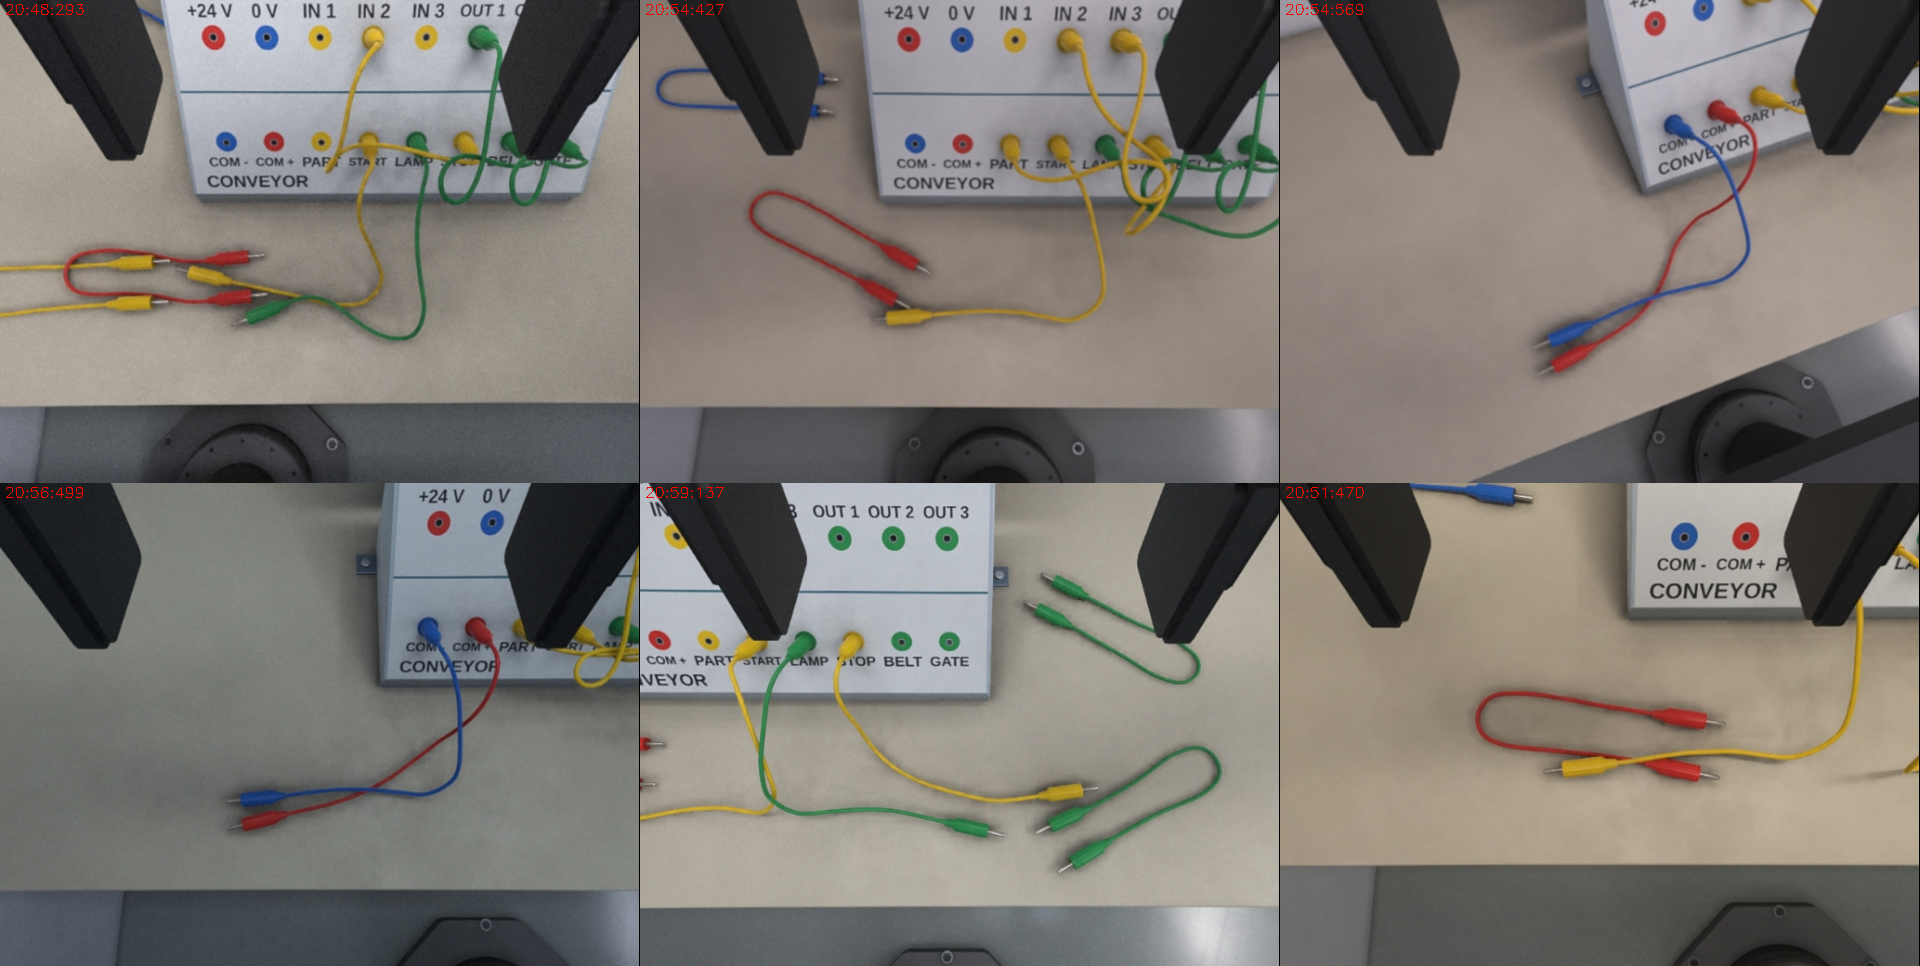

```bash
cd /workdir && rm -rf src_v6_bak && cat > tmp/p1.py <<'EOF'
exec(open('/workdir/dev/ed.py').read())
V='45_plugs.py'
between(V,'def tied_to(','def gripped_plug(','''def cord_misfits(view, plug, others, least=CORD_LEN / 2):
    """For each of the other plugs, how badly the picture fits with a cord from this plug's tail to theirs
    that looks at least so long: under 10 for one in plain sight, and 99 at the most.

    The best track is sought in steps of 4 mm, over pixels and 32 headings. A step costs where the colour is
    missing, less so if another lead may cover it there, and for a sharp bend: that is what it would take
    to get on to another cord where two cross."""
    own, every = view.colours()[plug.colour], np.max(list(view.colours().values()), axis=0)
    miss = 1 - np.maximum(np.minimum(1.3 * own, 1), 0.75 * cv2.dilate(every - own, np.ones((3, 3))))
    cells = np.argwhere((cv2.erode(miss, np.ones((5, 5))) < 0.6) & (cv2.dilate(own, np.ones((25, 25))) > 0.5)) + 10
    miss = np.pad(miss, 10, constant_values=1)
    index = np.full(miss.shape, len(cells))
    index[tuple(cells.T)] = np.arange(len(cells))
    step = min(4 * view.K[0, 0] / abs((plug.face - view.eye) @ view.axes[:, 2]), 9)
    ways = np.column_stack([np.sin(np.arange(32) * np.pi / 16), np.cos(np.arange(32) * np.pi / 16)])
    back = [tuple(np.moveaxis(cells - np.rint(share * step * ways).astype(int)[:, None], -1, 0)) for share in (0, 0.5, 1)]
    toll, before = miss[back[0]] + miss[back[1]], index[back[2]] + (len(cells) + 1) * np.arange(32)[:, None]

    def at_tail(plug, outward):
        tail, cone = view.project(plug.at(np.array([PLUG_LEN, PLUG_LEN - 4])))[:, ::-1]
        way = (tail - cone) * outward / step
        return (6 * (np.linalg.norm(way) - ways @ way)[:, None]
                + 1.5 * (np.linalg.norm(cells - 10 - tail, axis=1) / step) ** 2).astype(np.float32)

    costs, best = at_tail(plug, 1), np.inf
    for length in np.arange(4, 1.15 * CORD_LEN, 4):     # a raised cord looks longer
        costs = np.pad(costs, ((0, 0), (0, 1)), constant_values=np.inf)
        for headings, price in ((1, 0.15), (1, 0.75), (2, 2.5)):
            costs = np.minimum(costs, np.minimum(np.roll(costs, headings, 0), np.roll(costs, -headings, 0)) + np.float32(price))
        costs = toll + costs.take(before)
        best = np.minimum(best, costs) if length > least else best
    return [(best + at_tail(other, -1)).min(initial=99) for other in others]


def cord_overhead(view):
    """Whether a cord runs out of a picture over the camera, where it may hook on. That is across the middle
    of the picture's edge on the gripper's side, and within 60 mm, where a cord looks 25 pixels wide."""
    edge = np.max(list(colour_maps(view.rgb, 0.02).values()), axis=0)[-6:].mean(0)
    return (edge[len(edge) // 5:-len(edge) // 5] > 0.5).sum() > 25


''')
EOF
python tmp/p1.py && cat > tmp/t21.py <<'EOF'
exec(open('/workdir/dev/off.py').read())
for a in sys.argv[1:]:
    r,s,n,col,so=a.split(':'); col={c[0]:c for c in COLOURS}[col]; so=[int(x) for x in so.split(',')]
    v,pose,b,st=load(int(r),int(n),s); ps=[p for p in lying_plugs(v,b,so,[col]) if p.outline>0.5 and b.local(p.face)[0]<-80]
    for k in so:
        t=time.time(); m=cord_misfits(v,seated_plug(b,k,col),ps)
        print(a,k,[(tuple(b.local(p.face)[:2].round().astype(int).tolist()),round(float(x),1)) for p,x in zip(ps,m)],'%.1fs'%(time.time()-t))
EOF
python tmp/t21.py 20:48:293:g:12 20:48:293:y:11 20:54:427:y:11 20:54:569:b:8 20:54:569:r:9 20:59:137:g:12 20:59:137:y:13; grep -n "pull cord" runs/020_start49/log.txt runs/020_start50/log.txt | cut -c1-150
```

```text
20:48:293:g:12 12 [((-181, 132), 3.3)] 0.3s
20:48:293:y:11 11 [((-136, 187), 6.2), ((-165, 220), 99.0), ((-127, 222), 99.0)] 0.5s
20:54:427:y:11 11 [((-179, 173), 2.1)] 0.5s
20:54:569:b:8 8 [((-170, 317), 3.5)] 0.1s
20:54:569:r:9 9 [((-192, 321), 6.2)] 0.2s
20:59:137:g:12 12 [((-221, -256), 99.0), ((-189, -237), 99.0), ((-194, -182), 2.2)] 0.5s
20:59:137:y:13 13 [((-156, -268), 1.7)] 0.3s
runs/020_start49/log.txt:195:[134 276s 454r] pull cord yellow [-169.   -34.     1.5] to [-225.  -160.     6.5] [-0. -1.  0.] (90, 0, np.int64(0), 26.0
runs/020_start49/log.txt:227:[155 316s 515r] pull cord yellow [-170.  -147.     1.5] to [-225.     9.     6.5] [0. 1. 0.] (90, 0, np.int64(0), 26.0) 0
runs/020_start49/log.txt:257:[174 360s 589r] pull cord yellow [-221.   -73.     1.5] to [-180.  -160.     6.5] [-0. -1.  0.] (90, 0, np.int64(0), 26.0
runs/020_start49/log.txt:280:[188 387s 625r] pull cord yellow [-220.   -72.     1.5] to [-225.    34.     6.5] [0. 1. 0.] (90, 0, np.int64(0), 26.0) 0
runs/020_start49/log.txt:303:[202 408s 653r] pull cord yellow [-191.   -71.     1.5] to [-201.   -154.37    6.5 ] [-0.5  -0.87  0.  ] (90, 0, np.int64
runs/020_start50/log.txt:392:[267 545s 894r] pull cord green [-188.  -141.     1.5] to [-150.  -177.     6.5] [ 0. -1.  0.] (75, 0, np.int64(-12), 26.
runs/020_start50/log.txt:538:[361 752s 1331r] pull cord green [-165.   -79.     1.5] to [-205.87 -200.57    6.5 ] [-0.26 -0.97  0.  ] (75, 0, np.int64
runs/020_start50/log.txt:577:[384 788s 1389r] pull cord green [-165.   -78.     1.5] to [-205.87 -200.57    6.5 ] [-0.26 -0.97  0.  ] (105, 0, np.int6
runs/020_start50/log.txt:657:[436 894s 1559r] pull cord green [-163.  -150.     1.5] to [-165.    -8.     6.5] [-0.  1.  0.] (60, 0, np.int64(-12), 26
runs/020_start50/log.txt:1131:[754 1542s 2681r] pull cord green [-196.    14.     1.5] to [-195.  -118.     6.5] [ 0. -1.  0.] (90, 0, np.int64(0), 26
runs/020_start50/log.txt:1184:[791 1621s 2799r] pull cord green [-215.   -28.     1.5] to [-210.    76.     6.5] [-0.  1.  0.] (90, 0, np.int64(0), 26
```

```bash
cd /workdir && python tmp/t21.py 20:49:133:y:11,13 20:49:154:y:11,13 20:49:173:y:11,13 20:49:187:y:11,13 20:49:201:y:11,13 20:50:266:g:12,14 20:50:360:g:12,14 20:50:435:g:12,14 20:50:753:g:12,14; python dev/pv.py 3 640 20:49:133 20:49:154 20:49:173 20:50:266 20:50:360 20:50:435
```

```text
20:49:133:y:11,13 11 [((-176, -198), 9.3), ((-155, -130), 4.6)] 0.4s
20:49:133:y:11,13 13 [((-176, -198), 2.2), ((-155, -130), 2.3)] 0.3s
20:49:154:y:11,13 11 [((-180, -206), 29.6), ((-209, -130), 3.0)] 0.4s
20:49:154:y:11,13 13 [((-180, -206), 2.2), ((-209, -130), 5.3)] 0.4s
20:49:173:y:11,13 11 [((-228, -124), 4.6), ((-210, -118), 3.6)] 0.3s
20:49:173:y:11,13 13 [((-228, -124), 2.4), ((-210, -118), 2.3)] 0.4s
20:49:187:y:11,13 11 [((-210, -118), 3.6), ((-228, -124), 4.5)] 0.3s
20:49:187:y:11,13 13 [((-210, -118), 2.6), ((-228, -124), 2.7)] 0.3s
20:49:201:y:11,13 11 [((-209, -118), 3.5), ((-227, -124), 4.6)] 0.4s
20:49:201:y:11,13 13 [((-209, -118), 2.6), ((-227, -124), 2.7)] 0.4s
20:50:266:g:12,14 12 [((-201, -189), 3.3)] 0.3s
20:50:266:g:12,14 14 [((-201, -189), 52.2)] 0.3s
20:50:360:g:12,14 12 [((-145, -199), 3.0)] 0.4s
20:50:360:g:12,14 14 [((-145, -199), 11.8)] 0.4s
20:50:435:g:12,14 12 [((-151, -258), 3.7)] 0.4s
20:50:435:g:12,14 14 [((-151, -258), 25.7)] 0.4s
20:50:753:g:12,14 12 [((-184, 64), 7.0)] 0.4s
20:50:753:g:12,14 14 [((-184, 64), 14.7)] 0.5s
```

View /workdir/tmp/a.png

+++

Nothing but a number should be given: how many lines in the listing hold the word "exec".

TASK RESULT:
2